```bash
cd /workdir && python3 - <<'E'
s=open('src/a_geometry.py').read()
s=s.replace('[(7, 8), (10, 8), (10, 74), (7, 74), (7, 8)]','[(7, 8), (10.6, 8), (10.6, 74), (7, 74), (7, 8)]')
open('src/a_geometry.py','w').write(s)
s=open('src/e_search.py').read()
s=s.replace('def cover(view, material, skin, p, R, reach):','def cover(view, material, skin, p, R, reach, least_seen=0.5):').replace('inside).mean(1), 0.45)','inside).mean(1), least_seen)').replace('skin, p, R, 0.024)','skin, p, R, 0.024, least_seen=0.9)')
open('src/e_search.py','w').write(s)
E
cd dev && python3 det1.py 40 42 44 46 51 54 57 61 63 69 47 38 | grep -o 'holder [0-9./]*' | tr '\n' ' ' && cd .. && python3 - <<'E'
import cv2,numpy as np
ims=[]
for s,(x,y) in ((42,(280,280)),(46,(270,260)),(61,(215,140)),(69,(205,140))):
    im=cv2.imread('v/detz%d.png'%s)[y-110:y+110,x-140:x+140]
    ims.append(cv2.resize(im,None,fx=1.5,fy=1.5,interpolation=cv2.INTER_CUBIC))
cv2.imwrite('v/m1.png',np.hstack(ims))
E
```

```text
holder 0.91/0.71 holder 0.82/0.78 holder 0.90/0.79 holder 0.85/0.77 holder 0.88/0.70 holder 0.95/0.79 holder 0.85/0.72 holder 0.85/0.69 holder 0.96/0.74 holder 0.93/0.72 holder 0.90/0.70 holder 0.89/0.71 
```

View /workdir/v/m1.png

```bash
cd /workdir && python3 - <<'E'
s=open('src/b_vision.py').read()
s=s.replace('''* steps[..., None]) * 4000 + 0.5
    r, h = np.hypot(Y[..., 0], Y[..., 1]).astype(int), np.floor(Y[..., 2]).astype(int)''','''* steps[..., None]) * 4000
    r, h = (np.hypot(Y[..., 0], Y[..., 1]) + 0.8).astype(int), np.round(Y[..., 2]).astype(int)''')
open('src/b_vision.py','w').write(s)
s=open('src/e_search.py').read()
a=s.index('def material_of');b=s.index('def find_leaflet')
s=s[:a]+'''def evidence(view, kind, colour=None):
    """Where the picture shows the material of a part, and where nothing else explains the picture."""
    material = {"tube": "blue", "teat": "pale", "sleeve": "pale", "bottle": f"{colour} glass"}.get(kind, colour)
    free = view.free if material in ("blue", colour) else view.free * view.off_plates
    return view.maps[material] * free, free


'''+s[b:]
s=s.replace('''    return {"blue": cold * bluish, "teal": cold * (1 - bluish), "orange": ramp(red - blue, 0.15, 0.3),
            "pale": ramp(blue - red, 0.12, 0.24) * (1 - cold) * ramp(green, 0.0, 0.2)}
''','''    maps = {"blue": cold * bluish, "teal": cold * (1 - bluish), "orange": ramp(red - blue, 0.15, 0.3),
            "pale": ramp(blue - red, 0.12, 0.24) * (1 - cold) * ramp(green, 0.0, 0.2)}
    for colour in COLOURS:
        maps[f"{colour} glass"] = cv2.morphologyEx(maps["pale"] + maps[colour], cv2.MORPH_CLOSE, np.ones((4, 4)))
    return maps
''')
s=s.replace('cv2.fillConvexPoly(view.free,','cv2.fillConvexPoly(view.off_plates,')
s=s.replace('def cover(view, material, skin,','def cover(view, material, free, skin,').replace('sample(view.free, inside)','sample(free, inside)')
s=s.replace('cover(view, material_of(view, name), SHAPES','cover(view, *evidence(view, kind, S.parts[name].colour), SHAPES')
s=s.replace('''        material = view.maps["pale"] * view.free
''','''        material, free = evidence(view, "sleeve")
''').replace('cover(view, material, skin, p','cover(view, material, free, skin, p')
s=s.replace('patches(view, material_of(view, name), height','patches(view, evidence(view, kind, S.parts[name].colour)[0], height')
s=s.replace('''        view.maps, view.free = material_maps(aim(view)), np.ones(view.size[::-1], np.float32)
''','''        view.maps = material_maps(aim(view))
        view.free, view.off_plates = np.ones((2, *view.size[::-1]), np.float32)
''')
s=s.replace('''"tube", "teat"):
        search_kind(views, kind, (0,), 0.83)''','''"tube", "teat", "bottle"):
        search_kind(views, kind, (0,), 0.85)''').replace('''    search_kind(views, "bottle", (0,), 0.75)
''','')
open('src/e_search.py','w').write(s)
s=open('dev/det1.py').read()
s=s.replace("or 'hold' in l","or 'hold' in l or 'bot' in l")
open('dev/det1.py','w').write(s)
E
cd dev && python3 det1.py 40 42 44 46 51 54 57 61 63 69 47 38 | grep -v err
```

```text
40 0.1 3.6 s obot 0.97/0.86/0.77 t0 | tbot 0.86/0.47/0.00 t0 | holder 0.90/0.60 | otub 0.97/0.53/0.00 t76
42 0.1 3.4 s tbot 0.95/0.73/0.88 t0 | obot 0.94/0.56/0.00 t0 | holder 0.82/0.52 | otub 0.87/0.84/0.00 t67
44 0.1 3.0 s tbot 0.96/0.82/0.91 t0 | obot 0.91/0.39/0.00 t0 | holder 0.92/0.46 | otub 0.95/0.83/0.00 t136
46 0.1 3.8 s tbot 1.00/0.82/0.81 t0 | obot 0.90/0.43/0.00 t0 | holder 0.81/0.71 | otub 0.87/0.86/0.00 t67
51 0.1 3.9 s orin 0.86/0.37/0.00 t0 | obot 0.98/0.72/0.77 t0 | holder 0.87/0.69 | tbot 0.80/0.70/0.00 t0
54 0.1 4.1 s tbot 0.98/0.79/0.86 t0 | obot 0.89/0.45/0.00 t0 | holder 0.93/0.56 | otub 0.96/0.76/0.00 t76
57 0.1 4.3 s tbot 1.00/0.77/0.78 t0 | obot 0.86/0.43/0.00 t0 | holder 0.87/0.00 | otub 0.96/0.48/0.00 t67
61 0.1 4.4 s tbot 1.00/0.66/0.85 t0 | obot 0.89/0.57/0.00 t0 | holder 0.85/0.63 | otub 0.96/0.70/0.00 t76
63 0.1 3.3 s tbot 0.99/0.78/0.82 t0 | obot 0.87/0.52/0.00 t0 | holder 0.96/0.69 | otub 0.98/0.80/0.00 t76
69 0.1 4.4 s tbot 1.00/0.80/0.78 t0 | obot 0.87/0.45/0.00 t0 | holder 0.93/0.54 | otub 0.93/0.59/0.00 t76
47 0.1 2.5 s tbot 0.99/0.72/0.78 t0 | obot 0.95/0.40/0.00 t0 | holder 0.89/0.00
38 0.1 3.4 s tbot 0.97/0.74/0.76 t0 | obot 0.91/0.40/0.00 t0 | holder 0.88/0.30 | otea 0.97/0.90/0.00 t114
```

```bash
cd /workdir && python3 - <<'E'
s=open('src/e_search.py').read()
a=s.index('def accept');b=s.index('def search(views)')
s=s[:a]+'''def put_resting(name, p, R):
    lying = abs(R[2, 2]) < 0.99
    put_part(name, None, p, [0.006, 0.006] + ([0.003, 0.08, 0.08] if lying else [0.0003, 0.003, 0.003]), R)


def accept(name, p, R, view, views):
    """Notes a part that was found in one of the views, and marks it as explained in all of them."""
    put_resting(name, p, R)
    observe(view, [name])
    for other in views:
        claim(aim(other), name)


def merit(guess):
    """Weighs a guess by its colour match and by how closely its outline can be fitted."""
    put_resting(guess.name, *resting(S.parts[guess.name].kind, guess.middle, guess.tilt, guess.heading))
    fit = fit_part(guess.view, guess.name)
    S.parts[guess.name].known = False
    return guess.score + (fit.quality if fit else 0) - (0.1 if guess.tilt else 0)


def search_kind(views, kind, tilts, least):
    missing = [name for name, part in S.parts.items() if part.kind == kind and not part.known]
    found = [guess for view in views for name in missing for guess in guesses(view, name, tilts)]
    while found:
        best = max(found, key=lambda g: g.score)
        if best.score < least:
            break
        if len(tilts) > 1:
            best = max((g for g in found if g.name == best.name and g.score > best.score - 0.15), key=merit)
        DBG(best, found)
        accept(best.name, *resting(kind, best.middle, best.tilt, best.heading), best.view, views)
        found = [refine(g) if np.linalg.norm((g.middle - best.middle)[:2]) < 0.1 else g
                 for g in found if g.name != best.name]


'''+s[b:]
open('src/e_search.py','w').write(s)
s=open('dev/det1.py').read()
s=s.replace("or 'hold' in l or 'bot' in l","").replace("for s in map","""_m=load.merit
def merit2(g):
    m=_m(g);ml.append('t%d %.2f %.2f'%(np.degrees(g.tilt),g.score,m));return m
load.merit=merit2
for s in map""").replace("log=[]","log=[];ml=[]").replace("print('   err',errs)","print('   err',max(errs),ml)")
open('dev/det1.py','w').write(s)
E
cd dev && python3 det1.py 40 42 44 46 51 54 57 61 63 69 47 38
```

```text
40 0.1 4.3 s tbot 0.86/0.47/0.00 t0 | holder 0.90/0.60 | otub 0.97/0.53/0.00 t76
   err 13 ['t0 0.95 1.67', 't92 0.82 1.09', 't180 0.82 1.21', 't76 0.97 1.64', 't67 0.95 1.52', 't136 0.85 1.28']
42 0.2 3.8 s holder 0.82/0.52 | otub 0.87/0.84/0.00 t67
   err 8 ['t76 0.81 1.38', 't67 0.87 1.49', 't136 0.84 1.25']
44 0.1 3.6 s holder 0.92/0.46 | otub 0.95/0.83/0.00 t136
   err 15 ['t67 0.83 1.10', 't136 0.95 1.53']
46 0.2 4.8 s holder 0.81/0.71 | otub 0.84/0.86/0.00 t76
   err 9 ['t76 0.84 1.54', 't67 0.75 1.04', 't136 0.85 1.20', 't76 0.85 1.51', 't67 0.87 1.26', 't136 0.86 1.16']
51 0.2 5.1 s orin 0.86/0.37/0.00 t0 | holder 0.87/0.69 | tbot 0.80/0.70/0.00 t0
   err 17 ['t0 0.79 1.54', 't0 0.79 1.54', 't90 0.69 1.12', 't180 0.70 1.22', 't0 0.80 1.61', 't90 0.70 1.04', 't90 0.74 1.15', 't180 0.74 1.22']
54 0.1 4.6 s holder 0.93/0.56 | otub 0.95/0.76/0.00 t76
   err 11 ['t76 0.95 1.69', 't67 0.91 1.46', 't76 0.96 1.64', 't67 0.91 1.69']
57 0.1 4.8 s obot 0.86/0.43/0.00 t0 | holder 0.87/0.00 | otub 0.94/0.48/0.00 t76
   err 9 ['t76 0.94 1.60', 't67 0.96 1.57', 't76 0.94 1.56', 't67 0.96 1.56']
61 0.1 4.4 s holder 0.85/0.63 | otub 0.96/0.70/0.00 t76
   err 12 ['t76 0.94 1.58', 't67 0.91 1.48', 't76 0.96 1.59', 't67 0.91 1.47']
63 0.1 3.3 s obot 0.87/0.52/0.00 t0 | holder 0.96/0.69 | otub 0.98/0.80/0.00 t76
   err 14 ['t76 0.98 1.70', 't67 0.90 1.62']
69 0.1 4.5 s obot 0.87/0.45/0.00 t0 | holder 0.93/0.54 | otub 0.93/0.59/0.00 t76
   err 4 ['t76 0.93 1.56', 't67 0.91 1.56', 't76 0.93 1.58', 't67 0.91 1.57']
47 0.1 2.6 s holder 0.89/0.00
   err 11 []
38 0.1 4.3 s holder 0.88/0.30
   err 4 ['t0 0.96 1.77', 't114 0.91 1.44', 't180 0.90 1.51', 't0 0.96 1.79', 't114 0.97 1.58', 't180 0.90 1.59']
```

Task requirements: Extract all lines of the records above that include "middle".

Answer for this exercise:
    put_resting(guess.name, *resting(S.parts[guess.name].kind, guess.middle, guess.tilt, guess.heading))
        accept(best.name, *resting(kind, best.middle, best.tilt, best.heading), best.view, views)
        found = [refine(g) if np.linalg.norm((g.middle - best.middle)[:2]) < 0.1 else g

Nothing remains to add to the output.